Just hours after tech journalist and noted leakster, Evan Blass (aka @evleaks), tweeted about Google’s planned ‘Pixel-branded’ smartwatch, reports seem to suggest that the tech giant may actually be working on as many as three such devices, not just one.
According to German site WinFuture, the three devices are under development, and have been codenamed ‘Ling’, Triton’ and Sardine’. There’s no further info about them at the moment, but the publication speculates that all three might be based on Qualcomm’s Snapdragon Wear 3100 platform, which comes with a quad-core ARM Cortex-A7 CPU and an Adreno 304 GPU.
Earlier in the day, Blass tweeted about ‘a reliable source’ telling him ‘with high confidence’ that Google will launch a Wear OS smartwatch alongside the Pixel 3 and Pixel 3 XL at the company’s annual hardware launch event this fall.
As reports have already suggested over the past several weeks, Google is expected to unveil its third-generation Pixel handsets later this year, and information about the upcoming smartphones have already started trickling in.
The name ‘Pixel 3’ was spotted within the AOSP source code back in March, which is possibly as good a clue as any that Google is indeed working on what’s expected to be the successors to the Pixel 2 and Pixel 2 XL.
It’s worth noting here that there’s not a whole lot of info right now about the hardware specs, software features, pricing or availability of any of the upcoming devices, but at least one Forbes contributor seems to to believe that the upcoming Pixel handsets will be ‘expensive’, although, there’s no source cited for that assertion.

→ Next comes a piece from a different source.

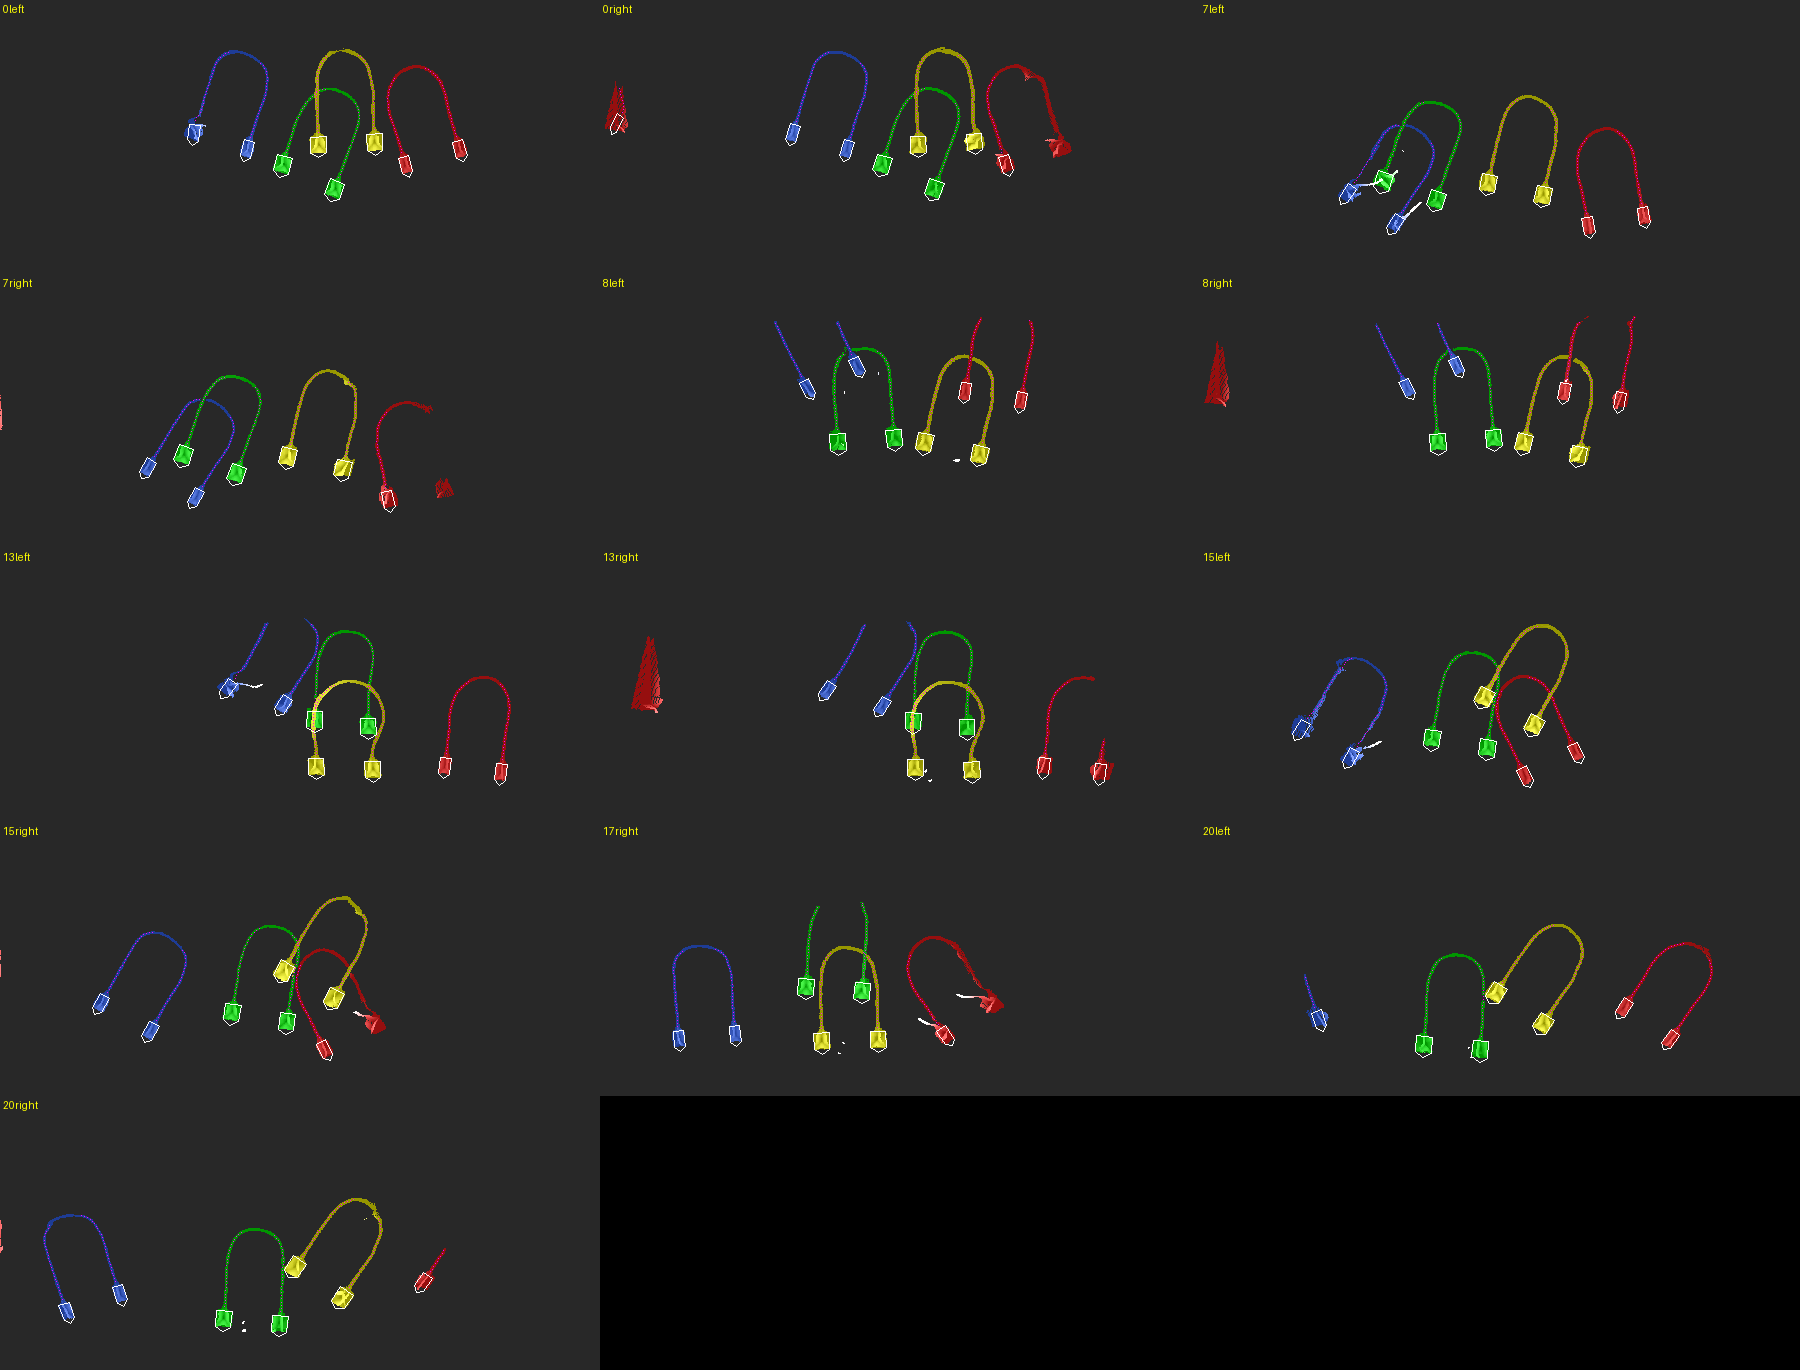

Alongside the Pixel 3, Pixel 3 XL and the Wear OS devices, Google is also expected to launch its second-gen Pixel Buds at the event. They will certainly not be the showstoppers, but it will be interesting to see how well the company will be able to address some of the issues that stopped the first-gen devices from becoming as popular as the Apple EarPods. Making them totally wireless will certainly be a start.